Aza clasped her hands and pressed them to her breast. What had happened to come between them? For two such as these, even a small thing could become a conflagration. What had caused it didn’t matter. Only one thing mattered. One of them must speak. And it was, perhaps, she herself.
For she knew what she must say now. Allah, in His Wisdom, had given her the knowledge … and now the words with which to wield it. She must speak first. Before it was too late.
“My lord,” Aza whispered. Then, a little louder: “My lord … hear me, please, I beg you.”
The voice came from very far away. Like the drone of a fly, it was a nagging irritation, nothing more. Matthew absently flicked his hand at the distraction, but it persisted.

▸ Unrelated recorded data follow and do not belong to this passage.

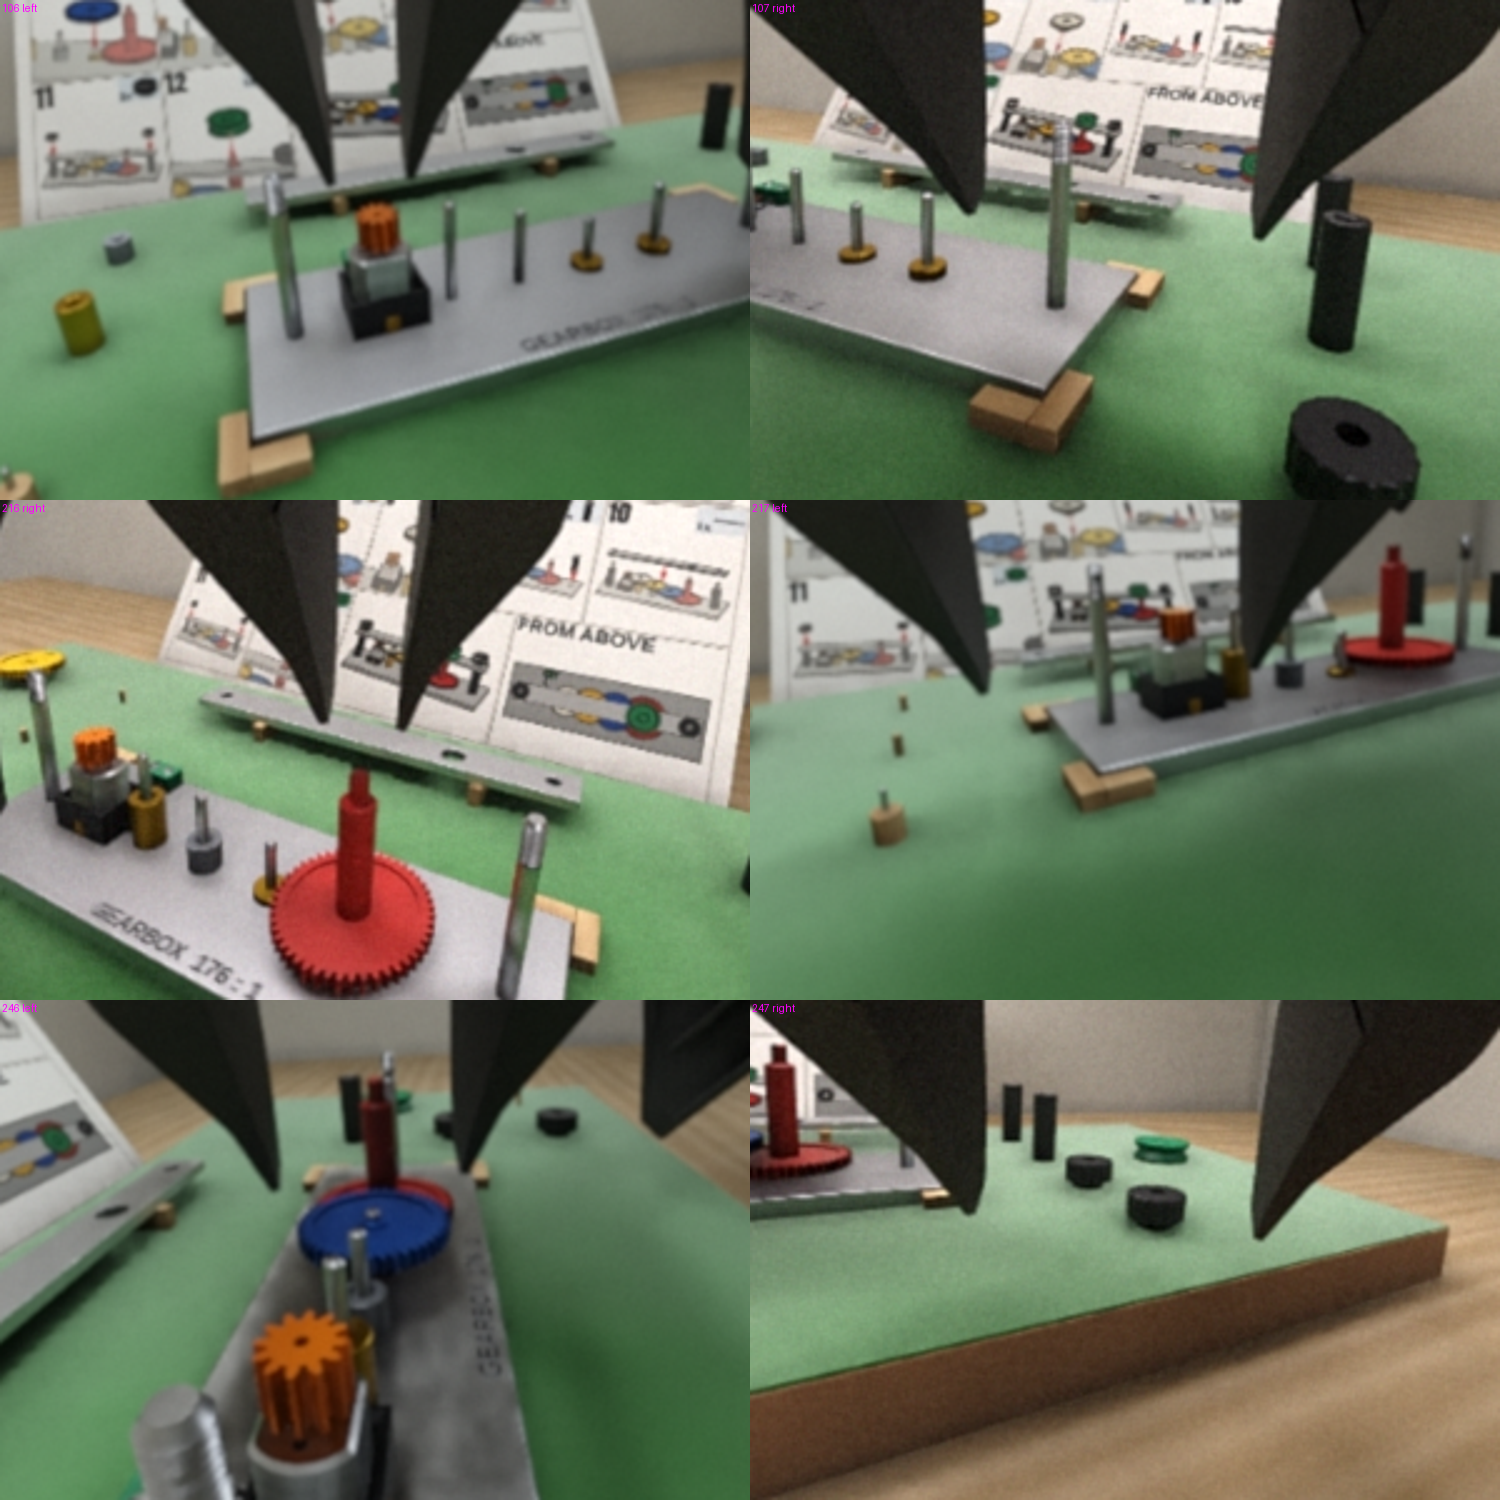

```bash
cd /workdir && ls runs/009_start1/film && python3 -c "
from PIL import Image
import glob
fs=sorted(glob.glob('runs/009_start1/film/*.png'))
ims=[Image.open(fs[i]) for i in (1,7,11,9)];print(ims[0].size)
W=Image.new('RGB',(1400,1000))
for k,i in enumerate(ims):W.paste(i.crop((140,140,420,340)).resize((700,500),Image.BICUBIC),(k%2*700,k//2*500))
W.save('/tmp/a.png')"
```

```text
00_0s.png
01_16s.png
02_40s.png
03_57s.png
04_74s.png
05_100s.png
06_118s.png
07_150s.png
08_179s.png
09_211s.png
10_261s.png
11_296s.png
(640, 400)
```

“Listen to me, my husband … listen!” Aza pleaded, and once again clutched at the hem of his robe. His glance flickered in her direction, and she pounced on the advantage. “Remember, my lord? Remember when I came to you and asked you to hear my plea?”
Matthew nodded vaguely, and Aza hurried on before his fading attention could be lost. “Well, I must ask you once more to hear me … and to grant what I ask.” Aza swallowed and took a deep breath. She knew, without reservation, that what she asked was right. She had not even needed the wise words Hagar had recently spoken to her. She had known, in her heart, before the old woman had come to her. “You … you must give me my freedom, my lord. You must divorce me, too.”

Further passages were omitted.